Editora científica recusa originais com regularidade, e não tem constrangimento nenhum em dizer isso. Recusa trabalho fora do escopo, texto que ainda não passou por defesa, e obra cujo parecer aponta problema que o autor não quer corrigir.
Uma casa que nunca recusou nada não está avaliando. Está processando pedido.
Sobre os registros
4. O ISBN será registrado em nome de quem?
A pergunta mais importante das doze, e a que menos gente faz.
ISBN em nome da editora caracteriza publicação por editora. ISBN em nome do autor caracteriza autopublicação. As duas coisas são legítimas e existem por bons motivos, mas são lidas de formas diferentes quando uma banca avalia produção bibliográfica.
Se a resposta for evasiva, insista. É um dado objetivo, está impresso na página de créditos de qualquer livro, e a editora sabe a resposta.
5. A obra sai com ficha catalográfica? Quem elabora?
A ficha catalográfica é obrigatória em publicação monográfica no Brasil, conforme a Lei 10.753/03, e costuma ser elaborada por bibliotecário com base nas normas de catalogação.
A ausência dela é o primeiro sinal que uma comissão de avaliação percebe. É um item pequeno, barato, e que pesa mais do que parece justamente porque denuncia processo editorial incompleto.
6. Haverá DOI? Por qual agência registradora?

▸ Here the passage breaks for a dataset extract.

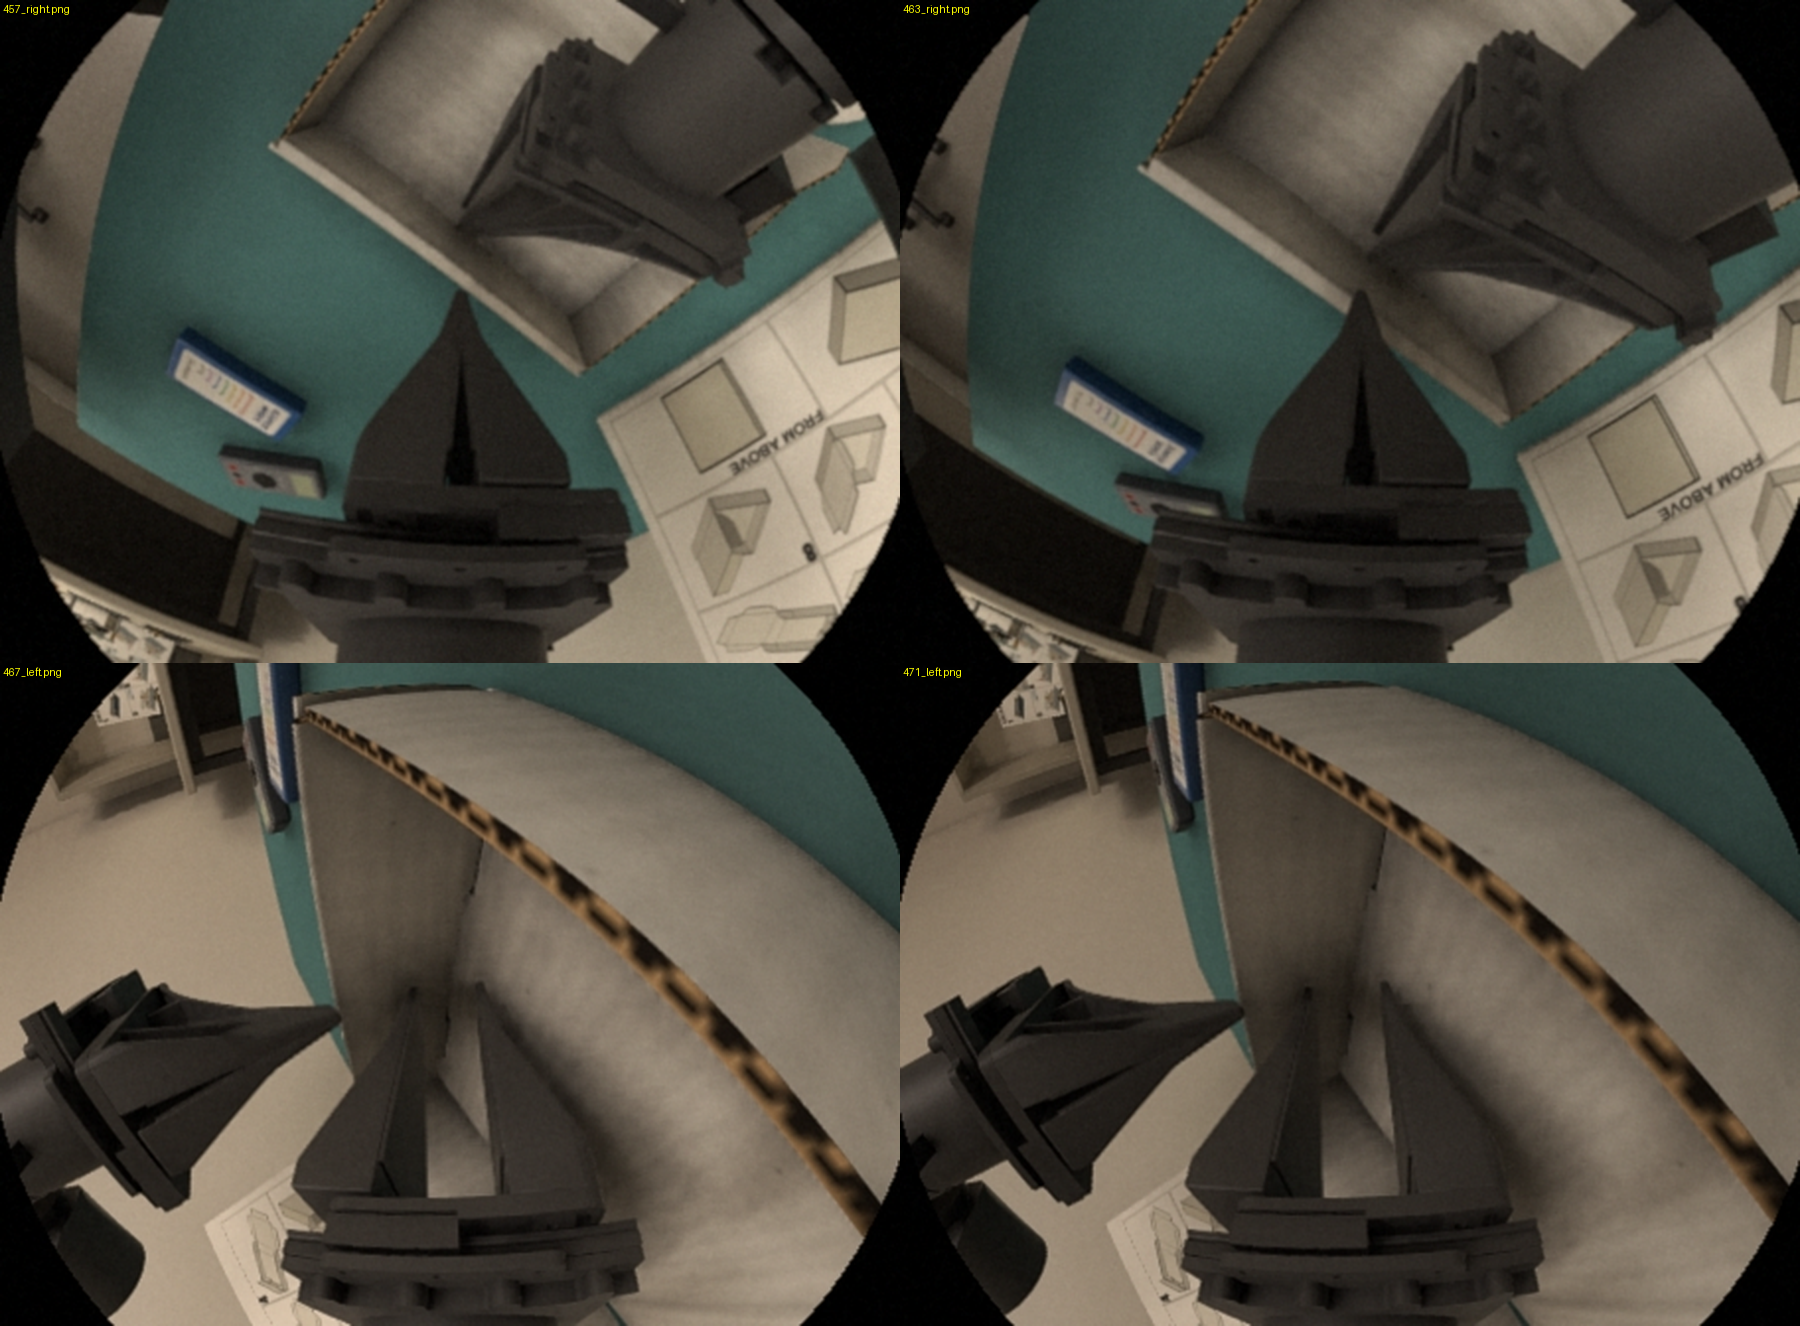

O DOI não é obrigatório, e a ausência dele sozinha não desqualifica uma editora pequena. Mas a resposta diz algo sobre estrutura: manter vínculo com agência registradora é um custo recorrente que só quem trabalha com volume assume.
Se a resposta for positiva, vale perguntar qual a agência. Se for negativa, vale perguntar se existe plano de passar a oferecer.
Sobre prazo e processo
7. Qual o prazo, e a partir de que marco ele conta?
A segunda parte da pergunta é a que importa. Prazo contado da assinatura do contrato e prazo contado do envio do arquivo final são coisas completamente diferentes.
Se o relógio começa na assinatura, a editora está transferindo para o cronograma dela o tempo que você ainda vai levar para finalizar o texto. Isso gera atrito garantido no meio do processo.
O marco honesto é o envio do material completo, porque é quando o trabalho da editora efetivamente começa. Vale confirmar também o que conta como material completo: texto final editável, referências, tabelas e imagens em boa resolução.
8. Quais etapas eu acompanho e em quais eu aprovo?
Você deveria participar de pelo menos três momentos: a conversa inicial sobre a obra, a reunião de criação da capa, e a aprovação da prova final diagramada.
Se a resposta for que a editora cuida de tudo e entrega pronto, desconfie. Livro é do autor, e decisão sobre título, capa e texto precisa passar por ele.
9. O que acontece se eu precisar de um ajuste depois da diagramação?
A resposta honesta é que depende do tamanho do ajuste. Correção pontual é normal e não deveria gerar custo. Mudança estrutural implica refazer trabalho, pode afetar prazo e pode gerar cobrança.
O que você quer ouvir é uma política clara, não uma promessa de flexibilidade ilimitada que ninguém cumpre.
Sobre dinheiro e direitos
10. O que exatamente está incluso no valor?
Peça a lista item por item, por escrito. Parecer editorial, revisão, diagramação, capa, ISBN por formato, ficha catalográfica, índice remissivo, DOI, conversão para e-book, cadastro nos canais de distribuição, exemplares impressos.
O problema clássico é o pacote básico que depois exige contratar revisão à parte. Revisão não é opcional em obra acadêmica: é o que separa um livro publicado de um arquivo impresso.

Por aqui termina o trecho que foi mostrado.